Tuesday, December 16, 2008

Contrary to what I said earlier...

Every now and then, eating your words just isn’t that painful.

I mock the weather often in hopes that it’ll prove me wrong and do something totally unexpected—like dump a whole 1/16 inch of snow on our lovely city of St. George. Yesterday it snowed here from 9 am to 8 pm. I hear that the surrounding communities—those at a slightly higher elevation, got inches of snow—even up to eighteen inches in Silver Reef. That should keep our one snow plow busy for a week!

All this brings back memories of my childhood here in southern Utah. Snow was rare, and when it did accumulate enough to cover the grass, that was really something special. As children, we had building snowmen down to a science. You had to have at least 1 inch of snow to build a small snowman, and at least 3 inches to build a big one. The most important rule was that you must never, ever mess up the snow in the front yard (any more than you had to, anyway). We’d only use snow from the back yard to build the snowman. First you’d scrape off the top layer of snow and set that aside. Then with the bottom layer, you’d build your snowman—which always ended up with dirt clods and dead leaves and grass stuck to him. You’d carefully roll the pieces around to the front yard, where you’d carry them to the middle of the lawn and place them one on top of the other to build the snowman. Then you’d get your clean snow (set aside earlier, remember?) and pat it over the dirty snow. Last of all, you’d make a flying leap from the snowman to the front porch to keep from stepping on any more snow.

Then the hard part would begin as you’d defend your yard from all the neighborhood kids who wanted to steal your snow to make snowmen of their own—but that’s another story.

(You think I’m exaggerating? I’m not.)

So even though I moved to sunny southern Utah to get out of the snow, I was excited to see it yesterday. For one thing, it’s still a novelty to me. And for another, I know that it won’t stick around long enough to create that slushy, brown, slippery mess that hangs around for months in colder parts of the country. So snow is good. :)

3 comments:

Lee Ann Setzer said...

I grew up in the Mojave desert. Every couple of years, we'd get a good snowfall...but on the off years, people would wire together tumbleweeds and decorate them like snowmen!

Stephanie Black said...

I have family in St. George and their kids had SO much fun in the snow (well, except the one niece who is such a skinny little thing that she has no body fat to keep her warm!)
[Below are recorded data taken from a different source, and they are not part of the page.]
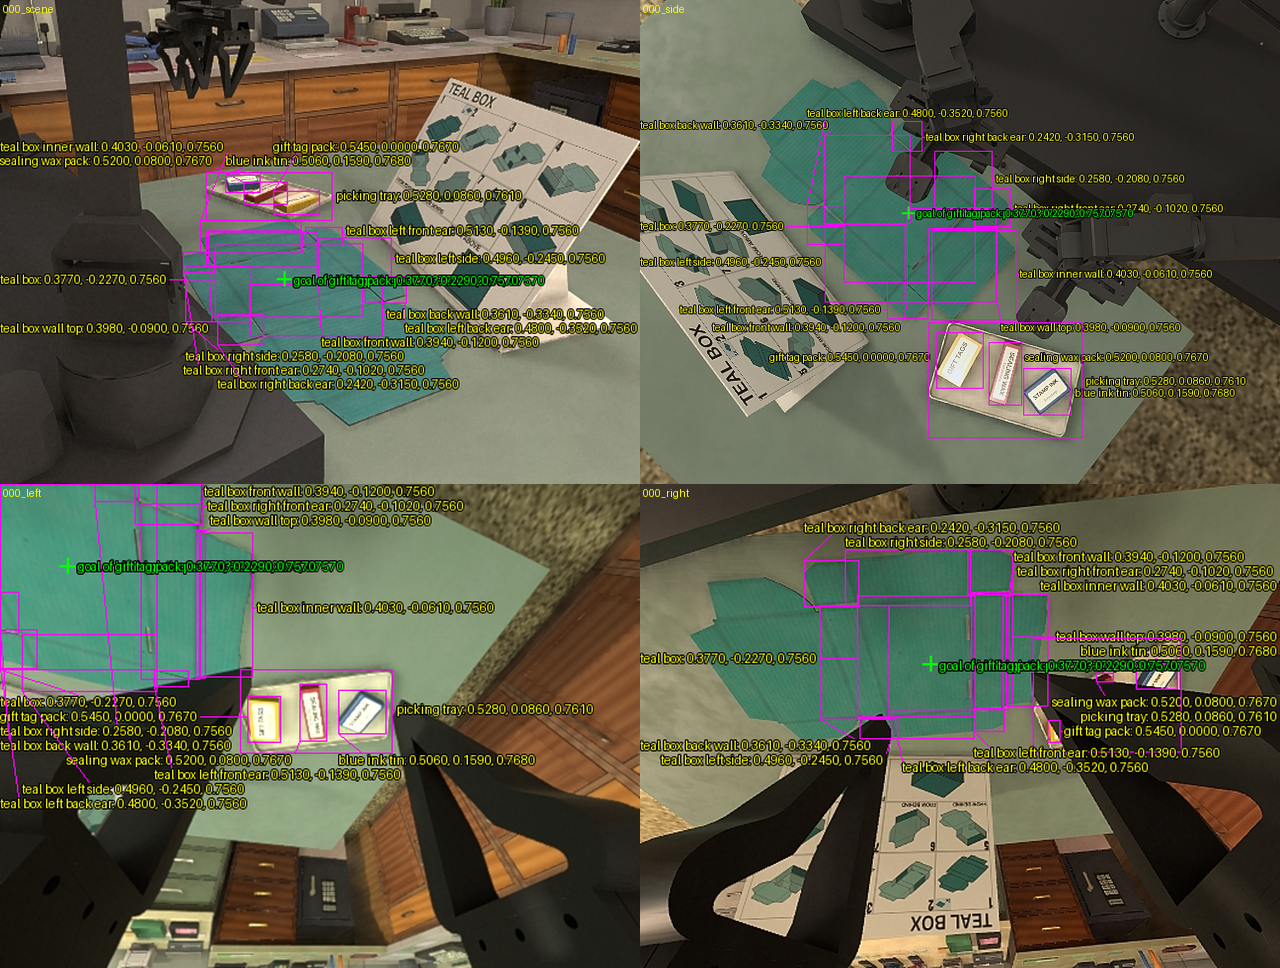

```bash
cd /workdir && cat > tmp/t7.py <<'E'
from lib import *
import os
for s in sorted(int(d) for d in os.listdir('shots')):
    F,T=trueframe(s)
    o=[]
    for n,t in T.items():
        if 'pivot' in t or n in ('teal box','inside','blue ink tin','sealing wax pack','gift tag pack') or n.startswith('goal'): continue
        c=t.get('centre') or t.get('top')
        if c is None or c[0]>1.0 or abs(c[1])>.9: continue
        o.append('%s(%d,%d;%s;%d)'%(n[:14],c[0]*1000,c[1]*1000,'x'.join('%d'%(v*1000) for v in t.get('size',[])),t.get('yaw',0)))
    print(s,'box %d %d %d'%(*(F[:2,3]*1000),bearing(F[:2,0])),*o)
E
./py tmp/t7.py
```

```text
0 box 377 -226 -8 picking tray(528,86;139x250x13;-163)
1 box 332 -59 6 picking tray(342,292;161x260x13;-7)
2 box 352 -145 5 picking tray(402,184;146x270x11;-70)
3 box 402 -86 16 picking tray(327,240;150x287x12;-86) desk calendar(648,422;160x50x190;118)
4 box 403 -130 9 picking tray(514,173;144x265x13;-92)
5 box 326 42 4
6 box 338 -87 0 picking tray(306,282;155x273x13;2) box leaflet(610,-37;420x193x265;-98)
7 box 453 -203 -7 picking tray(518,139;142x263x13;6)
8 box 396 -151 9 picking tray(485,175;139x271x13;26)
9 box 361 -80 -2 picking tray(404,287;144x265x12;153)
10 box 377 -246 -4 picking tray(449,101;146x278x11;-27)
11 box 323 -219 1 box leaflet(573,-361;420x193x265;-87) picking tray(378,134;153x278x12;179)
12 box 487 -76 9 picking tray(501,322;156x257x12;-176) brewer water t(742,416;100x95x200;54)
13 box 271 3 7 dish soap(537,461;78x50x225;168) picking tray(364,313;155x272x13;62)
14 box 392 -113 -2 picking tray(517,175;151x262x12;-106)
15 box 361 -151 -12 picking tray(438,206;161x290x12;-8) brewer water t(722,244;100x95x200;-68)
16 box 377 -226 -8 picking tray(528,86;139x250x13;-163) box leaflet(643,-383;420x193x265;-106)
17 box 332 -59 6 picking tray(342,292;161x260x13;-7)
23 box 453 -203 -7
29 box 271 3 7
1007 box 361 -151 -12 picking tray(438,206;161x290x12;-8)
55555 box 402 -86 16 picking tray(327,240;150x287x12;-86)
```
Here in CA, we haven't gotten snow, but we got frost last night, which brought the leaves from our ginko tree down in a deluge. It was very cool--looked like it was snowing leaves, and they even piled up on the car.

Shirley Bahlmann said...

Yeah, my son in St. George sent me pictures of my 2-year-old grandson standing by a snowman nearly as tall as he was! Then little Connor laughed when his dad hit him in the head with a snowball.